On Tyranny Characters
The main characters in On Tyranny are Timothy Snyder, Adolf Hitler, Donald Trump, and Vladimir Putin.
- Timothy Snyder is a Historian at Yale and the author of On Tyranny. He uses his expertise in recent European history to inform readers about the threat of authoritarianism.
- Adolf Hitler was the ruler of Nazi Germany and the most vicious authoritarian in recent history.
- Donald Trump was the forty-fifth president of the United States. Snyder identifies Trump as having authoritarian tendencies and ambitions.
- Vladimir Putin is the president of Russia and an authoritarian ruler whose tactics Snyder uses as examples.
Characters
Timothy Snyder
American historian Timothy Snyder is an expert in twentieth-century Europe and the author of On Tyranny. Snyder’s areas of interest are the fascist and extremist communist movements of mid-twentieth-century Europe. He often draws connections between the growth of such movements and the rise of right-wing governments in contemporary societies. In On Tyranny, Snyder uses a prophetic and often pithy writing style which often addresses readers as “you” and exhorts them to take action against the growth of tyranny in today’s world.
Adolf Hitler
The dictator of Nazi Germany from 1933 to 1945, Adolf Hitler is known as one of history’s worst tyrants. Not only did Hitler initiate World War II by attacking Poland in 1939, he also planned and executed the Holocaust, the massacre of six million European Jews, along with millions of communists, political dissidents, and minorities, such as the Roma people. Hitler and his politics are often referenced in Snyder’s text in order to point out chilling similarities with contemporary right-wing movements and to illustrate how tyrants consolidate power. Just as many Americans believe in their exceptionalism and the infallibility of their democratic institutions, some Germans initially believed that Hitler would never actually enact his propaganda against Jews.

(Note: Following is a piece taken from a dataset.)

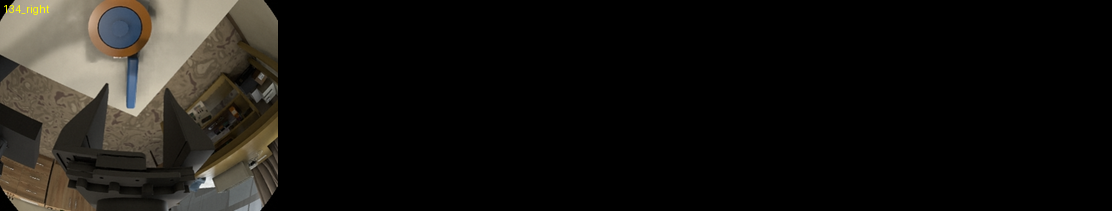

However, Hitler’s atrocities highlight how a popularly elected leader can destroy democracy to horrifying ends.
Donald Trump
Snyder refers to Donald Trump, the 45th president of the United States, as simply “the president” and perceives him as a grave threat to American democracy. Using strategies borrowed from fascist and communist oligarchs, the president tries to damage institutions such as courts, the free press, and the Constitution. Snyder notes that one of the defining political stratagems of the president is his deliberate use of falsehoods to blur the line between lies and truth and discredit his critics. Another disturbing characteristic is the president’s propensity to incite his followers to violence. The president also promises to “make America great again,” evoking a return to a mythical past that never existed in the first place. He also frequently makes misogynistic and racist remarks that are divisive in nature. According to Snyder, Americans must not underestimate the danger the president poses to American democracy and must act urgently to resist his authoritarian tendencies.
Vladimir Putin
Russia’s president from 1999 to 2008 and again from 2012 onwards, Vladimir Putin is described by Snyder as having an authoritarian style. Snyder criticizes Putin’s tyrannical tendencies and his use of violence to secure power. According to Snyder, Putin, a former member of the Russian secret service, possibly carried out a series of bombings to create a moment of crisis in Russia and blamed the bombings on the minority Muslims of Russia’s Chechnya region. Not only has Putin used such violent tactics to strengthen his own position, he has also attempted to topple governments in France and Ukraine. Snyder also states that Putin may have tilted the 2016 election in the United States in Trump’s favour by leaking information to denigrate Trump’s main opponent, Hilary Clinton. According to Snyder, Trump admires Putin’s tactics, which confirms Trump’s tyrannical tendencies.
Teresa Prekerowa
A Polish historian who was a teenager in the polish Capital of Warsaw during the Holocaust, Teresa Prekerowa is cited by Snyder as an example of the rare, brave individual who stands up to tyranny. After Warsaw’s Jewish population was forced into a cramped ghetto, most non-Jewish people chose to look the other way. However, young Prekerowa would secretly bring in food and medicines into the ghetto and eventually helped a Jewish family escape. Though an adult Prekerowa thought her actions were “normal,” Snyder notes...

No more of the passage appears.